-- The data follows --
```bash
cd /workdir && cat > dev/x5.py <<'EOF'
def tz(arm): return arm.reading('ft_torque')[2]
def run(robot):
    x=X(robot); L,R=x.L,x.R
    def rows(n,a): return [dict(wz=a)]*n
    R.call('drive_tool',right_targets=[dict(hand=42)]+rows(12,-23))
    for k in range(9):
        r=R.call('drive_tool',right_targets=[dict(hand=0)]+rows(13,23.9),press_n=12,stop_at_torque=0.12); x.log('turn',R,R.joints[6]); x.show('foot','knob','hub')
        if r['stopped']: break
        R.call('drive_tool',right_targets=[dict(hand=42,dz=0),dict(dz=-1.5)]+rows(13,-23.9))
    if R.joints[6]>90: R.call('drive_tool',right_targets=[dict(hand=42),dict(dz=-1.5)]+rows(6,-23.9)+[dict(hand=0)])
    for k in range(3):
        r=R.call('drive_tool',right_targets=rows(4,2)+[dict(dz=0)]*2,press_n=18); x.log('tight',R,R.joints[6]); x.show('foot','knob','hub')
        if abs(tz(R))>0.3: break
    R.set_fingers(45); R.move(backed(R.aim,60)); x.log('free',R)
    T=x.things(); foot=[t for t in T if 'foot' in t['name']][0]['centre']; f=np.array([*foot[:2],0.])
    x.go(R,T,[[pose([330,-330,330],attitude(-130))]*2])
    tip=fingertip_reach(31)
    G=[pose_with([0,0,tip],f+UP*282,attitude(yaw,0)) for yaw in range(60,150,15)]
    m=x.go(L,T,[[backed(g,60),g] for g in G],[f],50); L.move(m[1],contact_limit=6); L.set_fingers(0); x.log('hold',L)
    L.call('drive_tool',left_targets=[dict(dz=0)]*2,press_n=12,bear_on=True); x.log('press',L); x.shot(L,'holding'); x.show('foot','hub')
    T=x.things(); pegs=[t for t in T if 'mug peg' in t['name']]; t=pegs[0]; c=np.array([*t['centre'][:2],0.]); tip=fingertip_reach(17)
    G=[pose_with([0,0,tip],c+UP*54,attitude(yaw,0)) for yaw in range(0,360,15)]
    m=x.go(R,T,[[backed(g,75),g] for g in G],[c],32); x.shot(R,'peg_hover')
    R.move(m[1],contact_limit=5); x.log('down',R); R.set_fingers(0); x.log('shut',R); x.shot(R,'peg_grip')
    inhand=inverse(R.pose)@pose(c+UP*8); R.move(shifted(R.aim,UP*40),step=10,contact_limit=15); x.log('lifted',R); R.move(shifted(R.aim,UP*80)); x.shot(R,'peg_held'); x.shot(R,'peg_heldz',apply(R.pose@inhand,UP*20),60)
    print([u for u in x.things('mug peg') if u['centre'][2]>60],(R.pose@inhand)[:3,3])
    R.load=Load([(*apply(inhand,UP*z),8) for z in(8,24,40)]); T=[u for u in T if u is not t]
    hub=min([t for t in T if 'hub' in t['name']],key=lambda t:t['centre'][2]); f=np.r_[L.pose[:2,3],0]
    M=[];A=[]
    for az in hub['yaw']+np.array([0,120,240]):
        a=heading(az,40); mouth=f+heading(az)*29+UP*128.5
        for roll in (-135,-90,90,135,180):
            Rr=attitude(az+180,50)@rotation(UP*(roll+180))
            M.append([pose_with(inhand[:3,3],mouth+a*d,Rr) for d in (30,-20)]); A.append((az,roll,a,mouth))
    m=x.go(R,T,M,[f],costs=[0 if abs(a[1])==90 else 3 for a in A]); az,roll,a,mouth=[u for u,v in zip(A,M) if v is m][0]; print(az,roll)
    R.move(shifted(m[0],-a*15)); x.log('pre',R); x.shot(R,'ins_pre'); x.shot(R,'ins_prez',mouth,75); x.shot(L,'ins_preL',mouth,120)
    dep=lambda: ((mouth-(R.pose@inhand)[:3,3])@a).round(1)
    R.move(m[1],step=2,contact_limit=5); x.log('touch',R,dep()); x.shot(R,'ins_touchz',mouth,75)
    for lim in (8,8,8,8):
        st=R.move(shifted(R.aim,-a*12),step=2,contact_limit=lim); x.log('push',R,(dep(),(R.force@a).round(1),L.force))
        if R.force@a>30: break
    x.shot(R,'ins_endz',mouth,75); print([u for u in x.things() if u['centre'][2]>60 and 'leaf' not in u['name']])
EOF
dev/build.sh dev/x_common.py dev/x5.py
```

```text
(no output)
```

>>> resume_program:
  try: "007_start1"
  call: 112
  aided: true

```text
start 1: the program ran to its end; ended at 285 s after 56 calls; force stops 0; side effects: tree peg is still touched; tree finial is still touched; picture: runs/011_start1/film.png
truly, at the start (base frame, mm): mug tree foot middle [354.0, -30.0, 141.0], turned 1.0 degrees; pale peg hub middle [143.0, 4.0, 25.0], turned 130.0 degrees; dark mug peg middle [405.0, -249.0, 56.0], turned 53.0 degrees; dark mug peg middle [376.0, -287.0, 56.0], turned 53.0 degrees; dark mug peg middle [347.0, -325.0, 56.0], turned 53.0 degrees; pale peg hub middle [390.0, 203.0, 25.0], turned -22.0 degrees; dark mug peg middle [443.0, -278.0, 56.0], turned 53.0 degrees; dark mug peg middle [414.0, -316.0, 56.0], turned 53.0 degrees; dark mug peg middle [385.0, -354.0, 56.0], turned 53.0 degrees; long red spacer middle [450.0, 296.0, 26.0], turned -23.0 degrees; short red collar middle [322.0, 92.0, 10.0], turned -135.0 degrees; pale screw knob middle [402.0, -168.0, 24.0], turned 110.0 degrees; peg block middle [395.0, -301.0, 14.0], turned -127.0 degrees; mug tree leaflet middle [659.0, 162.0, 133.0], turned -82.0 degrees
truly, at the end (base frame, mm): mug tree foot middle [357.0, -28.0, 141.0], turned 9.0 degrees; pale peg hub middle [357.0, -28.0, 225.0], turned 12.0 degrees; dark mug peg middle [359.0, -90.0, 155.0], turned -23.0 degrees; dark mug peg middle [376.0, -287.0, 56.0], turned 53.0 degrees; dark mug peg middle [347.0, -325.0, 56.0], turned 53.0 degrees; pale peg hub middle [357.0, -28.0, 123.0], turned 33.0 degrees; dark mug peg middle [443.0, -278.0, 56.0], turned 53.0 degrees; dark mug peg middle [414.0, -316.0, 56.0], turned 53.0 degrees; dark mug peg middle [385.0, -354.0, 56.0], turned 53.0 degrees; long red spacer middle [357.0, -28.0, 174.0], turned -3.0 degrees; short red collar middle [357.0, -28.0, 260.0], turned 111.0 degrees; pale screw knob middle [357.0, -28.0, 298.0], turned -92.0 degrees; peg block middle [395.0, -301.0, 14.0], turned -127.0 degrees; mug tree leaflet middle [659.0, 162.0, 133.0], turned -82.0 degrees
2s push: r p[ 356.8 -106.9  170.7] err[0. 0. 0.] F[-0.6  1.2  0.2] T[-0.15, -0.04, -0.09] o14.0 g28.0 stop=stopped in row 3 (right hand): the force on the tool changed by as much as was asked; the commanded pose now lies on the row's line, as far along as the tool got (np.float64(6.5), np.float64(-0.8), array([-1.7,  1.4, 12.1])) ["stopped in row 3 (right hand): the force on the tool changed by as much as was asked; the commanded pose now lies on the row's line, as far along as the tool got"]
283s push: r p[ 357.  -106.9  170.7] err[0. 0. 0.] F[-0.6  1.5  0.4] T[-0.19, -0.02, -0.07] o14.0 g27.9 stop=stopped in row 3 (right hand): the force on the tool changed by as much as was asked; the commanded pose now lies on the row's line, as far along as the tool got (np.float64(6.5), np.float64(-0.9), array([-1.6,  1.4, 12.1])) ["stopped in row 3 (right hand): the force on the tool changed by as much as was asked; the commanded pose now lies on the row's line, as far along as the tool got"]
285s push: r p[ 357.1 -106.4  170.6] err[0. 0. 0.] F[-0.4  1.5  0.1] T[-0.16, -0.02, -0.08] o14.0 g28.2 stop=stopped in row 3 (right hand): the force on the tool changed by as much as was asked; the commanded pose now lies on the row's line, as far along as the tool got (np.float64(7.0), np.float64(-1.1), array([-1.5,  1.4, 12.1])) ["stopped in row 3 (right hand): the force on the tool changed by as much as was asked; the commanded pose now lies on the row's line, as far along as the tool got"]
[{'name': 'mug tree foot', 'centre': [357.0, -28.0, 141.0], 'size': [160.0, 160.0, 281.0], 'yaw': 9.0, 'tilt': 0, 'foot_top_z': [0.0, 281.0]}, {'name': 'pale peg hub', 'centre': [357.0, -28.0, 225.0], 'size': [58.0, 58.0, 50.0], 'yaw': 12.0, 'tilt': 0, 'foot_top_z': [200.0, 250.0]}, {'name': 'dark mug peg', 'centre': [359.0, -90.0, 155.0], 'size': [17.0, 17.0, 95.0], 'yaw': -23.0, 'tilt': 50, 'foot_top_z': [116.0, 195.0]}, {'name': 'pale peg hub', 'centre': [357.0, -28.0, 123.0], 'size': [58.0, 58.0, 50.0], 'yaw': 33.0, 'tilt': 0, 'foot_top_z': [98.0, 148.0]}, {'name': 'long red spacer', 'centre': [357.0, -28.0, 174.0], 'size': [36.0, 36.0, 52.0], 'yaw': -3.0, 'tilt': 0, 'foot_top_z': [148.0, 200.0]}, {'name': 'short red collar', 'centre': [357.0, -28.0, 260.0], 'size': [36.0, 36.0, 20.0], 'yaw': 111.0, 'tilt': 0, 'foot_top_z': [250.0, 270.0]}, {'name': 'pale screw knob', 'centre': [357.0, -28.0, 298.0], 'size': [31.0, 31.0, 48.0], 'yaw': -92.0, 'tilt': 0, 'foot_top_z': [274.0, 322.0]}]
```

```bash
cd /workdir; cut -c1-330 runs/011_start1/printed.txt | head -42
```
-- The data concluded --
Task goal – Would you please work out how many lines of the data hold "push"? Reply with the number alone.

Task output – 4